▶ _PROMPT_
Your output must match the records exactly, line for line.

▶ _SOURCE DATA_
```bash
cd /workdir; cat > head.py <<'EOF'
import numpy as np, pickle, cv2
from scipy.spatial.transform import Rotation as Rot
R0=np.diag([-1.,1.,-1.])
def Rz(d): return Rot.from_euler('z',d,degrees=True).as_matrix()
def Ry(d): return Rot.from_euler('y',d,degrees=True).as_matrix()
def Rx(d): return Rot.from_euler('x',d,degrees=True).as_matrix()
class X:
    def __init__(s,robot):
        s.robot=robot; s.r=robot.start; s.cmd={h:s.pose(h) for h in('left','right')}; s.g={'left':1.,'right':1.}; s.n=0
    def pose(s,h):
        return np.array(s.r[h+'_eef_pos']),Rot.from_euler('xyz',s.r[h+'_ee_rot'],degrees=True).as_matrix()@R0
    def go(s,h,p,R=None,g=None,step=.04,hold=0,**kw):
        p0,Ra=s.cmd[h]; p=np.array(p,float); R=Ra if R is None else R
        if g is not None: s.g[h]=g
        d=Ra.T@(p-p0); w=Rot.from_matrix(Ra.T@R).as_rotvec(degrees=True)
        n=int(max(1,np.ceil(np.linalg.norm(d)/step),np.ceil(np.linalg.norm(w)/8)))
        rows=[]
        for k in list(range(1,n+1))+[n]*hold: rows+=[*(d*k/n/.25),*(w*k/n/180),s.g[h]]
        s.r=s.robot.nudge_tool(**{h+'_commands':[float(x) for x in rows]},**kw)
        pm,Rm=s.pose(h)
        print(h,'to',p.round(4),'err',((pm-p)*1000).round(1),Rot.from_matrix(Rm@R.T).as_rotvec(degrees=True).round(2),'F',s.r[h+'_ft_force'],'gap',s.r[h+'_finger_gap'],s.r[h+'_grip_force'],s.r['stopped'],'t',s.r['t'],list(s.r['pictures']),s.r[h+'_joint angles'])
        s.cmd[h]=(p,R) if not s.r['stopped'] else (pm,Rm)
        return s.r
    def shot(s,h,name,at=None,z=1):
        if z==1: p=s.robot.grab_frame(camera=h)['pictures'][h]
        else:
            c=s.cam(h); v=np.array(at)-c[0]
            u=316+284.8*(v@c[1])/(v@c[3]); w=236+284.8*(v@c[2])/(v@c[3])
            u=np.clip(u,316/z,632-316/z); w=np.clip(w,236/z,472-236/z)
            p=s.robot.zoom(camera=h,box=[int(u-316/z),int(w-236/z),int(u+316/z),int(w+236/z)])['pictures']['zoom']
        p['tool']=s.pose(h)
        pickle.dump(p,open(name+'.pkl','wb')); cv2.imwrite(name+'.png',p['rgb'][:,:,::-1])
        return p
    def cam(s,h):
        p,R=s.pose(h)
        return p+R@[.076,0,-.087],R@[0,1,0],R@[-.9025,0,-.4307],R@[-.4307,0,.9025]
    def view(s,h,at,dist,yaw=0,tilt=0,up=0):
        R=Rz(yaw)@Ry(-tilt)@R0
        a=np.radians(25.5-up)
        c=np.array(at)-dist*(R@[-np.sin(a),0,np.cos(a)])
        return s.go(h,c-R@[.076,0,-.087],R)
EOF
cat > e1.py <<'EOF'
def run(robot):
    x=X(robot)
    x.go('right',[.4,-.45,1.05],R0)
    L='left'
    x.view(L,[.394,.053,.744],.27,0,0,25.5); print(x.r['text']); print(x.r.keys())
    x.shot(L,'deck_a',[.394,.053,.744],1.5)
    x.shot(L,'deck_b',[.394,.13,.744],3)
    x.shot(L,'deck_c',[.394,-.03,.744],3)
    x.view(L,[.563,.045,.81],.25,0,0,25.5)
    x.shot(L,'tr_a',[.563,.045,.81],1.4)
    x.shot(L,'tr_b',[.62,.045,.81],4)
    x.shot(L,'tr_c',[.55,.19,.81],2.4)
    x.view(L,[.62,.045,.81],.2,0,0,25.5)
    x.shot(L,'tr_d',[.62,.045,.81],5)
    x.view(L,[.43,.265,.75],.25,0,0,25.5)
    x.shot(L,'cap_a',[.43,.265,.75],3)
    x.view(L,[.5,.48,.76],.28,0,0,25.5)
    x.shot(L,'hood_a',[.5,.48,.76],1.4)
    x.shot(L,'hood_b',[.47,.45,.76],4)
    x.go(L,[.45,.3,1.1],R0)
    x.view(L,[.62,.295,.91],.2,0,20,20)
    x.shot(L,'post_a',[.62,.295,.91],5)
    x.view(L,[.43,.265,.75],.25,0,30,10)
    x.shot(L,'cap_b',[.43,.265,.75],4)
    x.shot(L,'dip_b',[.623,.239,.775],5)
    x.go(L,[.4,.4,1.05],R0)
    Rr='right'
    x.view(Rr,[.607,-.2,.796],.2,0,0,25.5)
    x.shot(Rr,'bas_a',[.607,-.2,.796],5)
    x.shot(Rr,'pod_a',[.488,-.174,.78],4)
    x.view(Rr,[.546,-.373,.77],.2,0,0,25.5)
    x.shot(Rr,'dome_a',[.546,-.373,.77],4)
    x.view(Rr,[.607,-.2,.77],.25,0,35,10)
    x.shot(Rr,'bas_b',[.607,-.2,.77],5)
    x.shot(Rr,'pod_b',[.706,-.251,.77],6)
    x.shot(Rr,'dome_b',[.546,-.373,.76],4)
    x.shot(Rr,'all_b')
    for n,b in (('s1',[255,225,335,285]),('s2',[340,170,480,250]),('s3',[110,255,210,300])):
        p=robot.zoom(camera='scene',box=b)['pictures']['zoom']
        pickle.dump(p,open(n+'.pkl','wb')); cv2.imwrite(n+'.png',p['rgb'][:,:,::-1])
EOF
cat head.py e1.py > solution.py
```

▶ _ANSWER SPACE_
```bash
cd /workdir; cat > head.py <<'EOF'
import numpy as np, pickle, cv2
from scipy.spatial.transform import Rotation as Rot
R0=np.diag([-1.,1.,-1.])
def Rz(d): return Rot.from_euler('z',d,degrees=True).as_matrix()
def Ry(d): return Rot.from_euler('y',d,degrees=True).as_matrix()
def Rx(d): return Rot.from_euler('x',d,degrees=True).as_matrix()
class X:
    def __init__(s,robot):
        s.robot=robot; s.r=robot.start; s.cmd={h:s.pose(h) for h in('left','right')}; s.g={'left':1.,'right':1.}; s.n=0
    def pose(s,h):
        return np.array(s.r[h+'_eef_pos']),Rot.from_euler('xyz',s.r[h+'_ee_rot'],degrees=True).as_matrix()@R0
    def go(s,h,p,R=None,g=None,step=.04,hold=0,**kw):
        p0,Ra=s.cmd[h]; p=np.array(p,float); R=Ra if R is None else R
        if g is not None: s.g[h]=g
        d=Ra.T@(p-p0); w=Rot.from_matrix(Ra.T@R).as_rotvec(degrees=True)
        n=int(max(1,np.ceil(np.linalg.norm(d)/step),np.ceil(np.linalg.norm(w)/8)))
        rows=[]
        for k in list(range(1,n+1))+[n]*hold: rows+=[*(d*k/n/.25),*(w*k/n/180),s.g[h]]
        s.r=s.robot.nudge_tool(**{h+'_commands':[float(x) for x in rows]},**kw)
        pm,Rm=s.pose(h)
        print(h,'to',p.round(4),'err',((pm-p)*1000).round(1),Rot.from_matrix(Rm@R.T).as_rotvec(degrees=True).round(2),'F',s.r[h+'_ft_force'],'gap',s.r[h+'_finger_gap'],s.r[h+'_grip_force'],s.r['stopped'],'t',s.r['t'],list(s.r['pictures']),s.r[h+'_joint angles'])
        s.cmd[h]=(p,R) if not s.r['stopped'] else (pm,Rm)
        return s.r
    def shot(s,h,name,at=None,z=1):
        if z==1: p=s.robot.grab_frame(camera=h)['pictures'][h]
        else:
            c=s.cam(h); v=np.array(at)-c[0]
            u=316+284.8*(v@c[1])/(v@c[3]); w=236+284.8*(v@c[2])/(v@c[3])
            u=np.clip(u,316/z,632-316/z); w=np.clip(w,236/z,472-236/z)
            p=s.robot.zoom(camera=h,box=[int(u-316/z),int(w-236/z),int(u+316/z),int(w+236/z)])['pictures']['zoom']
        p['tool']=s.pose(h)
        pickle.dump(p,open(name+'.pkl','wb')); cv2.imwrite(name+'.png',p['rgb'][:,:,::-1])
        return p
    def cam(s,h):
        p,R=s.pose(h)
        return p+R@[.076,0,-.087],R@[0,1,0],R@[-.9025,0,-.4307],R@[-.4307,0,.9025]
    def view(s,h,at,dist,yaw=0,tilt=0,up=0):
        R=Rz(yaw)@Ry(-tilt)@R0
        a=np.radians(25.5-up)
        c=np.array(at)-dist*(R@[-np.sin(a),0,np.cos(a)])
        return s.go(h,c-R@[.076,0,-.087],R)
EOF
cat > e1.py <<'EOF'
def run(robot):
    x=X(robot)
    x.go('right',[.4,-.45,1.05],R0)
    L='left'
    x.view(L,[.394,.053,.744],.27,0,0,25.5); print(x.r['text']); print(x.r.keys())
    x.shot(L,'deck_a',[.394,.053,.744],1.5)
    x.shot(L,'deck_b',[.394,.13,.744],3)
    x.shot(L,'deck_c',[.394,-.03,.744],3)
    x.view(L,[.563,.045,.81],.25,0,0,25.5)
    x.shot(L,'tr_a',[.563,.045,.81],1.4)
    x.shot(L,'tr_b',[.62,.045,.81],4)
    x.shot(L,'tr_c',[.55,.19,.81],2.4)
    x.view(L,[.62,.045,.81],.2,0,0,25.5)
    x.shot(L,'tr_d',[.62,.045,.81],5)
    x.view(L,[.43,.265,.75],.25,0,0,25.5)
    x.shot(L,'cap_a',[.43,.265,.75],3)
    x.view(L,[.5,.48,.76],.28,0,0,25.5)
    x.shot(L,'hood_a',[.5,.48,.76],1.4)
    x.shot(L,'hood_b',[.47,.45,.76],4)
    x.go(L,[.45,.3,1.1],R0)
    x.view(L,[.62,.295,.91],.2,0,20,20)
    x.shot(L,'post_a',[.62,.295,.91],5)
    x.view(L,[.43,.265,.75],.25,0,30,10)
    x.shot(L,'cap_b',[.43,.265,.75],4)
    x.shot(L,'dip_b',[.623,.239,.775],5)
    x.go(L,[.4,.4,1.05],R0)
    Rr='right'
    x.view(Rr,[.607,-.2,.796],.2,0,0,25.5)
    x.shot(Rr,'bas_a',[.607,-.2,.796],5)
    x.shot(Rr,'pod_a',[.488,-.174,.78],4)
    x.view(Rr,[.546,-.373,.77],.2,0,0,25.5)
    x.shot(Rr,'dome_a',[.546,-.373,.77],4)
    x.view(Rr,[.607,-.2,.77],.25,0,35,10)
    x.shot(Rr,'bas_b',[.607,-.2,.77],5)
    x.shot(Rr,'pod_b',[.706,-.251,.77],6)
    x.shot(Rr,'dome_b',[.546,-.373,.76],4)
    x.shot(Rr,'all_b')
    for n,b in (('s1',[255,225,335,285]),('s2',[340,170,480,250]),('s3',[110,255,210,300])):
        p=robot.zoom(camera='scene',box=b)['pictures']['zoom']
        pickle.dump(p,open(n+'.pkl','wb')); cv2.imwrite(n+'.png',p['rgb'][:,:,::-1])
EOF
cat head.py e1.py > solution.py
```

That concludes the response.